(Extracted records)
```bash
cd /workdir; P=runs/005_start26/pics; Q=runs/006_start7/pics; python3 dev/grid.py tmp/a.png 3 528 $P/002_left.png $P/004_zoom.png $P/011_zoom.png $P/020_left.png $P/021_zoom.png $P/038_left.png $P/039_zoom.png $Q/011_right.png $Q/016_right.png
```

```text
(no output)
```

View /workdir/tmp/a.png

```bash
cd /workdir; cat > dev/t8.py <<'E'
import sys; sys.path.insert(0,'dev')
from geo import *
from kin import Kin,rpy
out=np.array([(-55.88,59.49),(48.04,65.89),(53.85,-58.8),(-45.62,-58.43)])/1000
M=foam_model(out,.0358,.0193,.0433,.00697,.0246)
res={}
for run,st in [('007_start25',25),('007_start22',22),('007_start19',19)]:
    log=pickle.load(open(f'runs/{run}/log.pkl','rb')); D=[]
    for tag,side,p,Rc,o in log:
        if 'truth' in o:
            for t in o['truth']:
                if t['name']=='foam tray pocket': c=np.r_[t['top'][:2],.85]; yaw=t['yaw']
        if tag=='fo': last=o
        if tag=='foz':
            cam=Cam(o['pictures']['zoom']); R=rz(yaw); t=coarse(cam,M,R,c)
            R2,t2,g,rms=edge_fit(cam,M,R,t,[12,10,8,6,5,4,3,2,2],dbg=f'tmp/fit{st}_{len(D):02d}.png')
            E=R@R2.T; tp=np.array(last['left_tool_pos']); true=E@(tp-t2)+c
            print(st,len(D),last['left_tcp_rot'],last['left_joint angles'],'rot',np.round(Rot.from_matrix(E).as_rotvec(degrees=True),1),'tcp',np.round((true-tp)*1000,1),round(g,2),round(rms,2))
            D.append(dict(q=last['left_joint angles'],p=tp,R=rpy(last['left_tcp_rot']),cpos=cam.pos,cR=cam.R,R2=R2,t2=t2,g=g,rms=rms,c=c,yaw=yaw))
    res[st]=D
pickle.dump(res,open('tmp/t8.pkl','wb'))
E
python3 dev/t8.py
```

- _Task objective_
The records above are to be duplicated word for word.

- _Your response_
```bash
cd /workdir; P=runs/005_start26/pics; Q=runs/006_start7/pics; python3 dev/grid.py tmp/a.png 3 528 $P/002_left.png $P/004_zoom.png $P/011_zoom.png $P/020_left.png $P/021_zoom.png $P/038_left.png $P/039_zoom.png $Q/011_right.png $Q/016_right.png
```

```text
(no output)
```

View /workdir/tmp/a.png

```bash
cd /workdir; cat > dev/t8.py <<'E'
import sys; sys.path.insert(0,'dev')
from geo import *
from kin import Kin,rpy
out=np.array([(-55.88,59.49),(48.04,65.89),(53.85,-58.8),(-45.62,-58.43)])/1000
M=foam_model(out,.0358,.0193,.0433,.00697,.0246)
res={}
for run,st in [('007_start25',25),('007_start22',22),('007_start19',19)]:
    log=pickle.load(open(f'runs/{run}/log.pkl','rb')); D=[]
    for tag,side,p,Rc,o in log:
        if 'truth' in o:
            for t in o['truth']:
                if t['name']=='foam tray pocket': c=np.r_[t['top'][:2],.85]; yaw=t['yaw']
        if tag=='fo': last=o
        if tag=='foz':
            cam=Cam(o['pictures']['zoom']); R=rz(yaw); t=coarse(cam,M,R,c)
            R2,t2,g,rms=edge_fit(cam,M,R,t,[12,10,8,6,5,4,3,2,2],dbg=f'tmp/fit{st}_{len(D):02d}.png')
            E=R@R2.T; tp=np.array(last['left_tool_pos']); true=E@(tp-t2)+c
            print(st,len(D),last['left_tcp_rot'],last['left_joint angles'],'rot',np.round(Rot.from_matrix(E).as_rotvec(degrees=True),1),'tcp',np.round((true-tp)*1000,1),round(g,2),round(rms,2))
            D.append(dict(q=last['left_joint angles'],p=tp,R=rpy(last['left_tcp_rot']),cpos=cam.pos,cR=cam.R,R2=R2,t2=t2,g=g,rms=rms,c=c,yaw=yaw))
    res[st]=D
pickle.dump(res,open('tmp/t8.pkl','wb'))
E
python3 dev/t8.py
```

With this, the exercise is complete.